What can help but heaven? And heaven opens!

Down from the hills comes the aproned woman of song
   with the holy name of Maria, sent by God
      and the Mother Abbess to set the family right.

And simultaneously—

Down from the London sky by umbrella comes the woman
   of magic with the holy name of Mary, sent by God
      and the east wind to set the family right.

 (I know! For a minute there I was believing that
   Julie Andrews was actually our Heavenly Mother!
      But no, just one of her beautiful daughters
         who got two fabulous roles.)

Act Two: The Woman Turns Things Upside Down.

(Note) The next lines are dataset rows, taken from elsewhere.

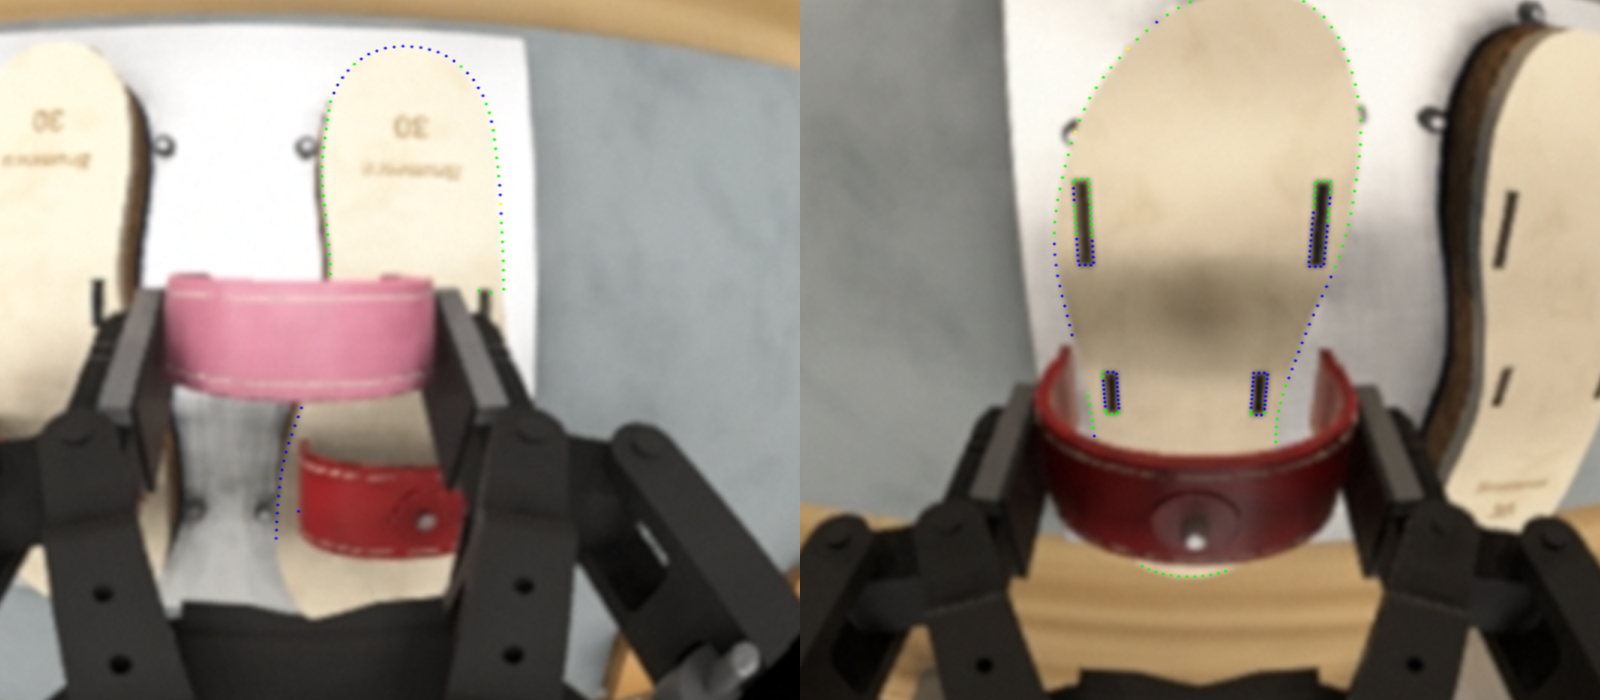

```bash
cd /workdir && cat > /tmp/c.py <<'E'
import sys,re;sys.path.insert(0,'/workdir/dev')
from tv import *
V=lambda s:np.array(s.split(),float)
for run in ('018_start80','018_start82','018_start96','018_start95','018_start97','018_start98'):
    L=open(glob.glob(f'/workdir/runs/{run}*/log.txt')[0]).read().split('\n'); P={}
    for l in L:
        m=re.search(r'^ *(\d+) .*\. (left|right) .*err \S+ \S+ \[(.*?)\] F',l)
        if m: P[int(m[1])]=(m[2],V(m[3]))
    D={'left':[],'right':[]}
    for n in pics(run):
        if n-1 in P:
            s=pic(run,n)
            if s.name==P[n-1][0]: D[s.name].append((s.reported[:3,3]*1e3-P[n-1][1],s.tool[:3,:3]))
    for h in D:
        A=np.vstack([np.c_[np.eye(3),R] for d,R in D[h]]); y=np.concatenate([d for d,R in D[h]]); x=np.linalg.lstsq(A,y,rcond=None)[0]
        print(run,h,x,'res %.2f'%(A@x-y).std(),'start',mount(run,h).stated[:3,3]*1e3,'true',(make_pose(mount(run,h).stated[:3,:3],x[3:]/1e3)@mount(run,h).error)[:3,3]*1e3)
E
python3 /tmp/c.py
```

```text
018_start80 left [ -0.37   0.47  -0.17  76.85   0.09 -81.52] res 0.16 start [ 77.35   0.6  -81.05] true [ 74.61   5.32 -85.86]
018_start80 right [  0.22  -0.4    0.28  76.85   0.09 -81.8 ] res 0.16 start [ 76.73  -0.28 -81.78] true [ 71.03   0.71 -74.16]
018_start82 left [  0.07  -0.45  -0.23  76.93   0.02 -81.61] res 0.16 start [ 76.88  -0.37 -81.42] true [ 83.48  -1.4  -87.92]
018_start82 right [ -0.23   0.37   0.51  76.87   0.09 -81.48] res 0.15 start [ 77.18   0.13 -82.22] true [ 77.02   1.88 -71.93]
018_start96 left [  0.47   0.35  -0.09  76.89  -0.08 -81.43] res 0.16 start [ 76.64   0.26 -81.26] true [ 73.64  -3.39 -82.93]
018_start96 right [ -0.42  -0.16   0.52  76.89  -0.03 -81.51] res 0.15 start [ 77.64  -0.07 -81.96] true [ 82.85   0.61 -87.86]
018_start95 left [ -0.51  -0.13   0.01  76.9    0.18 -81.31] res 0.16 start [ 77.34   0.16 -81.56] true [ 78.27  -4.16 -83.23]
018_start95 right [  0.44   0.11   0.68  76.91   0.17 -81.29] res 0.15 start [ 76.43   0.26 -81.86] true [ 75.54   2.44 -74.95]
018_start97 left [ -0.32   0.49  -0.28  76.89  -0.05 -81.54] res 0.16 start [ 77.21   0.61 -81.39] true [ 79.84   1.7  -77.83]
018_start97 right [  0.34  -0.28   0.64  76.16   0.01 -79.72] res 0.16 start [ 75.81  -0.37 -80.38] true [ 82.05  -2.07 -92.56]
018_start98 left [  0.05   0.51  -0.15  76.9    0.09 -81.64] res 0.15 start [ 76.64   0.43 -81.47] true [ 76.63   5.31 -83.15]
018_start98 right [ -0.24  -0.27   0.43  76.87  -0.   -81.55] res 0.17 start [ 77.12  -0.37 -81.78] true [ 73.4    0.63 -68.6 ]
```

The Von Trapp children climb trees, verily the Tree of Life
   and warmth and music return to the home
      and a smile to the lips of the Captain.

How do you solve a problem like the Goddess?
   You marry her in a grand cathedral blessed by nuns
      and bring healing to the family mortal and divine

and she fortifies the Captain in his courage to
   say no to the fatherland, no to the motherless house
      of the ultra-patriarchal brownshirt Nazis.

And simultaneously—

Poppins unleashes her magic, a lullaby
   a spoonful of sugar and a trip to make-believe
      where we levitate and love to laugh

and step in time with chimney sweeps and see
   that Mary is indeed practically perfect
      every day and in every way

and we want to feed the birds with our tuppence
   rather than invest in Incorporations! Amalgamations!
      of the highly patriarchal Fidelity Fiduciary Bank.

Act Three: The Healed Family Rises

And now in this dark theater we celebrate
   as we see our way, feel our way with
      the family Von Trapp as we stumble and rise
         climbing, climbing the high green mountain

—up, up, closer, ever closer to heaven.

And look—the Banks family flying the kite repaired
   by father’s own hands and trailing mother’s
      “Votes for Women” banner, useless now
         except as a tail to stabilize the kite as it rises

—up, up, into the blue and white sky.

And our communal psyche, stirred by the storyteller
   of the tribe, whispers to the full theater, Yes, yes,
      something holy just happened here.

Wholeness and holiness happened here.



Carol Lynn Pearson is a poet, playwright and performer who received her MA in Theatre from BYU in 1962. While there she won “Best Actress” of the year for her portrayal of Joan of Arc in Anouilh’s “The Lark.” Her first book, a short compilation of poetry, “Beginnings,” put her on the LDS map in 1967. Another book, published in 1984 had large, “Goodbye, I Love You,” telling the story of her life with her gay husband. She is well-known in the church for her devotion to the advancement of the status of women and also the acceptance of our LGBTQ sisters and brothers. She lives in Walnut Creek, California and is active in her ward there.